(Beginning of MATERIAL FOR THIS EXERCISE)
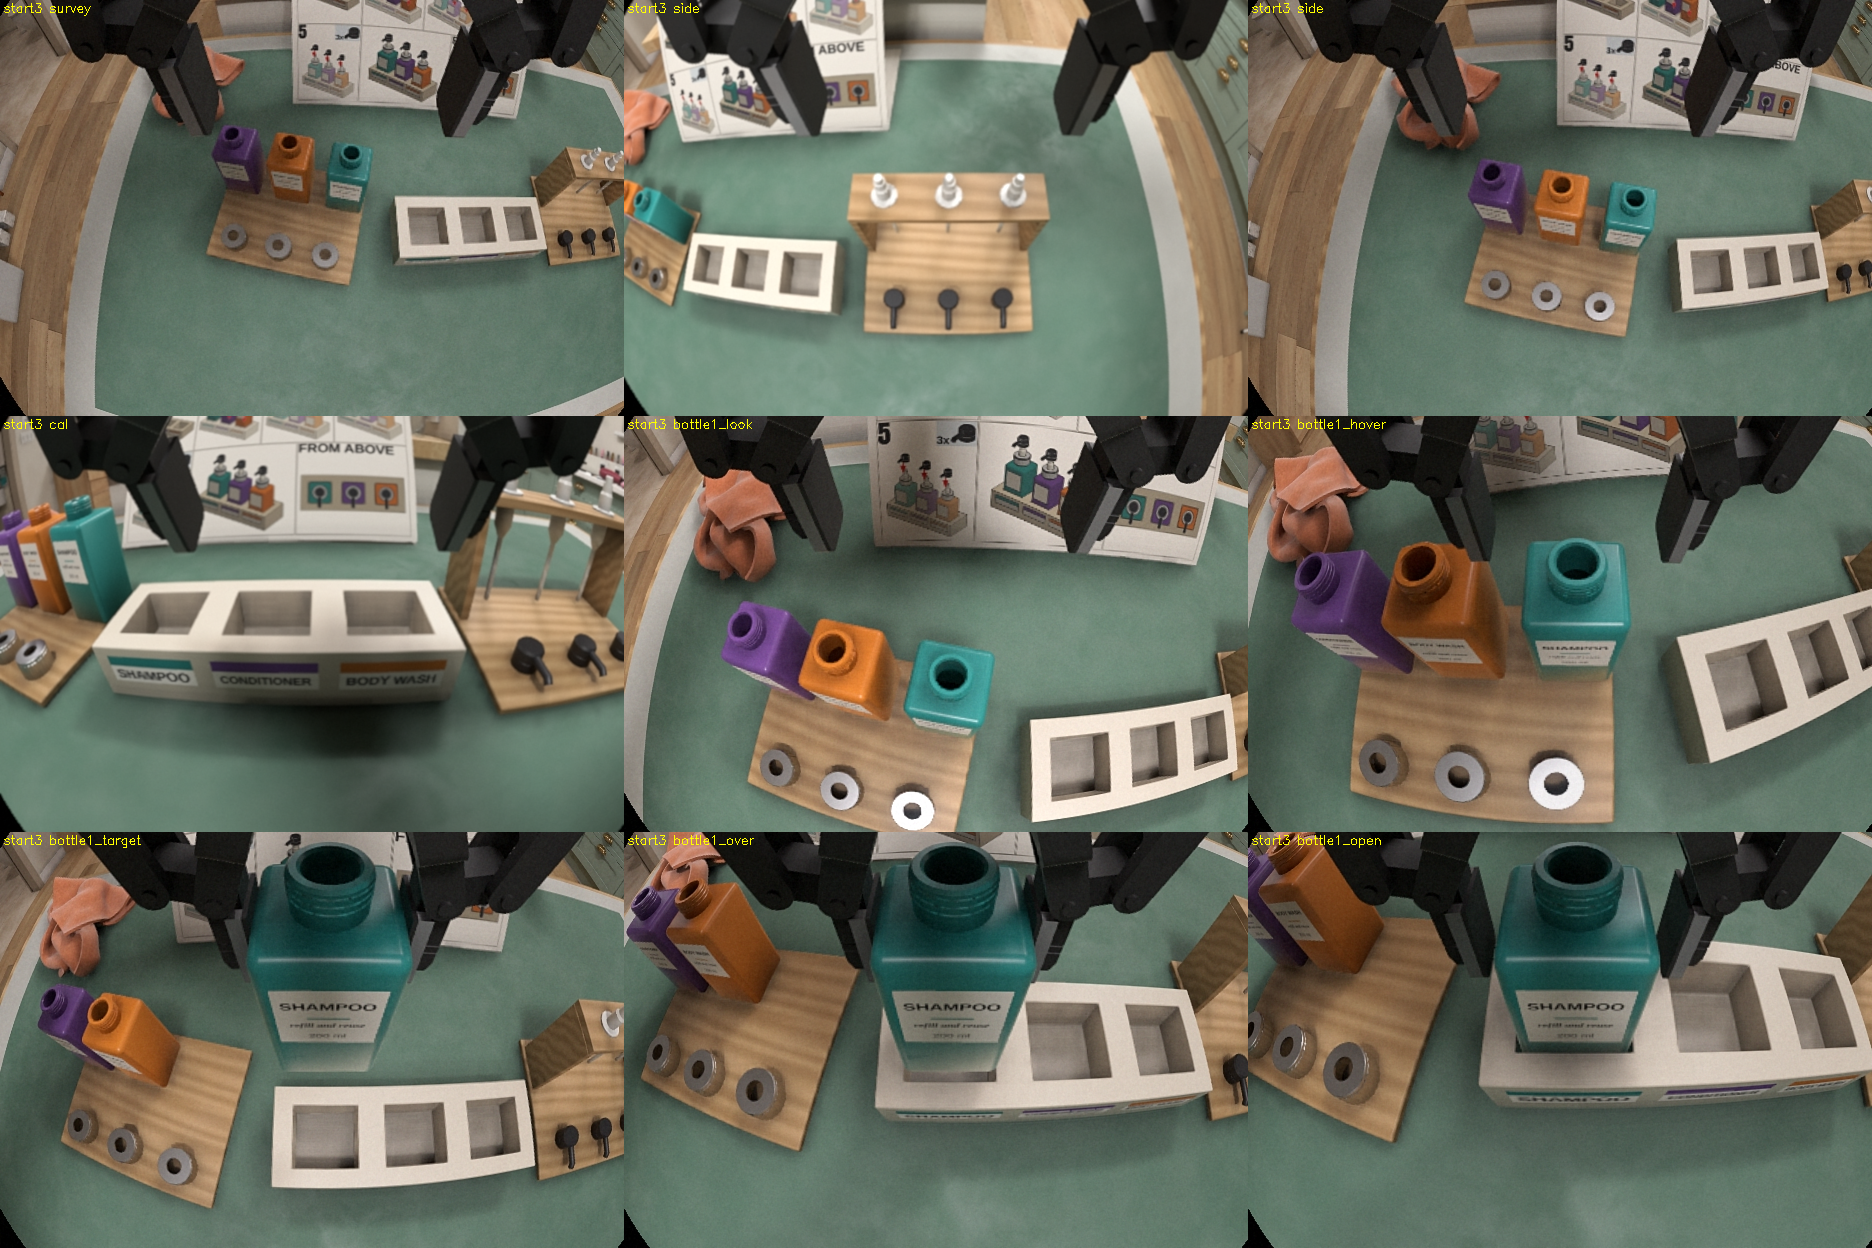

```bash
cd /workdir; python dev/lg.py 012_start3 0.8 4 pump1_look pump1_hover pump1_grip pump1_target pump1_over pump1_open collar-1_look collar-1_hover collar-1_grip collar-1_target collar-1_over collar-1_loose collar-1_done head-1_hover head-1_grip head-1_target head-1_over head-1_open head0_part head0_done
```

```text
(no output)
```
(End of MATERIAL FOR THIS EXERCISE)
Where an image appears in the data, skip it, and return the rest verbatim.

```bash
cd /workdir; python dev/lg.py 012_start3 0.8 4 pump1_look pump1_hover pump1_grip pump1_target pump1_over pump1_open collar-1_look collar-1_hover collar-1_grip collar-1_target collar-1_over collar-1_loose collar-1_done head-1_hover head-1_grip head-1_target head-1_over head-1_open head0_part head0_done
```

```text
(no output)
```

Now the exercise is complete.